Sep 2, 2014 9 min read
COMMENTARY BY
James Jay Carafano

Senior Counselor to the President and E.W. Richardson Fellow

James Jay Carafano is a leading expert in national security and foreign policy challenges.

Washington again teeters in a state of strategic freefall—similar to the periods of ambiguity immediately after World War II and the end of the Cold War. During such eras of indecision, when national decision makers and thought leaders lack a commonly accepted strategic framework, subjectivity largely drives the classic debate over how much defense is sufficient. There is an unprecedented need for tools that provide a transparent, standardized assessment of US military power over time. A common baseline that describes how much hard power the United States actually has in relation to its vital interests would help discipline the defense sufficiency discussion, much in the way an audit of family finances acts as the sobering first step in balancing the household budget.

The Precedence of Power 

All relevant history of the struggle of policymakers to decide how much hard power—forces, weapons, systems, bases—the United States needs to protect the nation and its vital interests has occurred since World War II. Only after this conflict was there consensus in its strategic culture that the United States had become a global power with global interests. During the Second World War, the US military developed a laudable capacity to determine military sufficiency. In particular, as historian Paul Kennedy illustrates in Engineers of Victory, the armed forces adopted operational research and systems analysis methods to determine optimum cost-benefit tradeoffs in forces and tactics.[1] Yet, these tools gave planners and decision makers scant confidence in facing the future. Washington lacked a consensus on almost every front in determining military roles and missions, the nature of the Soviet threat, and the potential for stability in every major theater where forces might be deployed.[2]

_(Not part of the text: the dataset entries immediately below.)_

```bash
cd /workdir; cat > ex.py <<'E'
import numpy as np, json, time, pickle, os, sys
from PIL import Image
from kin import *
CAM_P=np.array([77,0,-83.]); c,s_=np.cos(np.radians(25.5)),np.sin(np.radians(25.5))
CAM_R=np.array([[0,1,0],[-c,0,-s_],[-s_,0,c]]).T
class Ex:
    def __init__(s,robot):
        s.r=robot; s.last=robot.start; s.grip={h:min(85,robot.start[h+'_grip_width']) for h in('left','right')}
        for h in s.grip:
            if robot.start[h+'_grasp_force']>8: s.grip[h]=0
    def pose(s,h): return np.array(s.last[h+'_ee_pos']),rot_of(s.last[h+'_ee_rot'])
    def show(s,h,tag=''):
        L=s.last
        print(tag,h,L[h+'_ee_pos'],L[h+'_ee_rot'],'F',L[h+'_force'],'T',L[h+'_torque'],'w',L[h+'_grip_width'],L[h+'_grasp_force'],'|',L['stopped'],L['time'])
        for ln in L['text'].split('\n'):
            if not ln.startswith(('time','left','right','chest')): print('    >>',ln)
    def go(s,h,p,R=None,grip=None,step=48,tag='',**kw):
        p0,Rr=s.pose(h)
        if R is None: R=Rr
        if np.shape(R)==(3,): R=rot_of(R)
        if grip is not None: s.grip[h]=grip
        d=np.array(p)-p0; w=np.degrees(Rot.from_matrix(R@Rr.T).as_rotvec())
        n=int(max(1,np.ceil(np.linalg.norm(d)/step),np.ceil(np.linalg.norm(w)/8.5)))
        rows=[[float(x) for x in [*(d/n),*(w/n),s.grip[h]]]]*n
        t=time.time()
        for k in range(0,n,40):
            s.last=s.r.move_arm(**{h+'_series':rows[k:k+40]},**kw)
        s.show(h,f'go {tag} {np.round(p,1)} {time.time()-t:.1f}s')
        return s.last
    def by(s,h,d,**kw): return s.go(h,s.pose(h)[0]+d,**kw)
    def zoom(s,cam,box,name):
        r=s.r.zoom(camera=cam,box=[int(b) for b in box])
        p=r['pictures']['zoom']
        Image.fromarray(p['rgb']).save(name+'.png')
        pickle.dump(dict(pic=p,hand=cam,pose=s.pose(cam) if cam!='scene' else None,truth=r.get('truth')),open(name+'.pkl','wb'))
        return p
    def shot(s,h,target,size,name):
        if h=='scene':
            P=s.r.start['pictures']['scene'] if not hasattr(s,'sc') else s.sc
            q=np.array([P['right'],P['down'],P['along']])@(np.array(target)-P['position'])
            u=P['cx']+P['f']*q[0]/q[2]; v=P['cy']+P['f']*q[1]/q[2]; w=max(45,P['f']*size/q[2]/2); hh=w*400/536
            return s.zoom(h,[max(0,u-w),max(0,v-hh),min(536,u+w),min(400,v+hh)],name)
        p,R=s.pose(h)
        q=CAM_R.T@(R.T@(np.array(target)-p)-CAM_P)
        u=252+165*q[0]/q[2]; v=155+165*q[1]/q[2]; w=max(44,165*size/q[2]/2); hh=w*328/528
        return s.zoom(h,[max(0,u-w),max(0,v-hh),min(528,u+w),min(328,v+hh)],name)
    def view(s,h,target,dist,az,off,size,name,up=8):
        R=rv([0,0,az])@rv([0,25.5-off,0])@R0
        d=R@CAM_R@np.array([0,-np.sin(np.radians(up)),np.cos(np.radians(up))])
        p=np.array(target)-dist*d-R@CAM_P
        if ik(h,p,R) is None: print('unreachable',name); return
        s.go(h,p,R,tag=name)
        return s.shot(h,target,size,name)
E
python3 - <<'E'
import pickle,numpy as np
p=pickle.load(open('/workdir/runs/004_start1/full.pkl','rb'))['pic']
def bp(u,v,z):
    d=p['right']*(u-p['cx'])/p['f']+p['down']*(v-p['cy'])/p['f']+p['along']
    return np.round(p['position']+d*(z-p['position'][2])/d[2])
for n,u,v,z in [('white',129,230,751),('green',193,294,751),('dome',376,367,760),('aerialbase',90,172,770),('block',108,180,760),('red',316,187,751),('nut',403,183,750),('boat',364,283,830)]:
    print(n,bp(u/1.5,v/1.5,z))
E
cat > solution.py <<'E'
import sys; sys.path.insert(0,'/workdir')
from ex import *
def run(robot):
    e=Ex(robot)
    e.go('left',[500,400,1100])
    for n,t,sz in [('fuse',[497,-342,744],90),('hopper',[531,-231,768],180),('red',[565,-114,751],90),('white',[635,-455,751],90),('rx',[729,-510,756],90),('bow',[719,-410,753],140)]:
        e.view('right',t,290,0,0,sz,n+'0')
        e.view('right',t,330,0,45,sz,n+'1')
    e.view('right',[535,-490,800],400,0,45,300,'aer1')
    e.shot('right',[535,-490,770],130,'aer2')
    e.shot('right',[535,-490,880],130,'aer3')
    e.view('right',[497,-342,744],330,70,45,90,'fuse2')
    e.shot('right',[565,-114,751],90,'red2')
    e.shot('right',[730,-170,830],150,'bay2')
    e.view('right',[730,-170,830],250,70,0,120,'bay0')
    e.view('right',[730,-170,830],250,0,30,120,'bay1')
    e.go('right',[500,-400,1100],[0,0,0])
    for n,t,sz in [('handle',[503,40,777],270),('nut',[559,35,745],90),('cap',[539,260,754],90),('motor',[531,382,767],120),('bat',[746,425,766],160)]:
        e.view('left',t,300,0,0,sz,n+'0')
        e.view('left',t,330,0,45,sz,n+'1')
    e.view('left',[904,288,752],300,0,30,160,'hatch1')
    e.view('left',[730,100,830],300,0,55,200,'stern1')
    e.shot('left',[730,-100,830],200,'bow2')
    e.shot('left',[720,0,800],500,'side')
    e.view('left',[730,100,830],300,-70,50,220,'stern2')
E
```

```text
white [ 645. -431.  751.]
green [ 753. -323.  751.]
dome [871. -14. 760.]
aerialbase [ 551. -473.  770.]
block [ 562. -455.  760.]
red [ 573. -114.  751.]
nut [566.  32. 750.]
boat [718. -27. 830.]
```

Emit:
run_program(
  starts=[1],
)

As US decision makers began to move toward consensus on providing a robust mix of conventional and nuclear forces as a deterrent against Soviet expansion, the practice of quantifying US hard power requirements became a more practical exercise. Robert McNamara’s long tenure as secretary of defense proved especially influential in institutionalizing the measure of hard power to determine its sufficiency as a component of national strategy. McNamara’s team included Alain C. Enthoven, an economist who had also served at the influential think tank, RAND—established after the war to preserve the military’s capacity to do high-level operational analysis as well as pioneer new methods of military research.

In 1961, Enthoven was named deputy assistant controller and deputy secretary of defense in the  defense Department’s Office of Controller. He headed the Office of Systems Analysis. Later, that office was split from the controller, and Enthoven served as an independent assistant secretary for systems analysis until he left government in 1969. He is widely credited with helping McNamara institutionalize operational systems analysis in driving programming and budgeting decisions in the Pentagon.[3]  Enthoven catalogued this approach to defense planning in a book he co-authored after leaving the Defense Department. Its title, How Much Is Enough?, became the standard for measuring the adequacy of the US military for decades.[4]

As with many aspects of defense planning, quantitative analysis came under intense scrutiny in the wake of the controversies of the Vietnam War. Emotion suffused much of the postwar debate. “To an unfortunate degree,” wrote scholar Richard K. Betts at the time, “reformist critiques have made an impression by resorting to hyperbole, overlooking dilemmas, and fixating on stark conceptual alternatives that rarely stand up to the practical requirements of fielding a large, variegated force committed to meet multiple contingencies.”[5]

The Reagan administration made a significant public effort to revive the credibility of quantitative assessments in force planning with publication of Soviet Military Power reports in 1981. The DoD produced new editions annually from 1983 to 1991. The goal of the reports was to provide a publically available assessment that could be used to compare the Soviet threat with US defense capabilities. This effort was not without critics who argued that the administration overstated Soviet forces.[6]

The use of quantitative measures of sufficiency as a basis for defense planning also came into question as new research methods suggested a strict accounting of the correlation of forces between the United States and the Soviet Union did not accurately reflect the true nature of the military balance. Especially influential was the work of the DoD Office of Net Assessment under Andrew Marshall, which looked at the combined evaluation of qualitative and quantitative factors to determine the effectiveness of military force and how it might affect competition between the United States and the Soviet Union.[7]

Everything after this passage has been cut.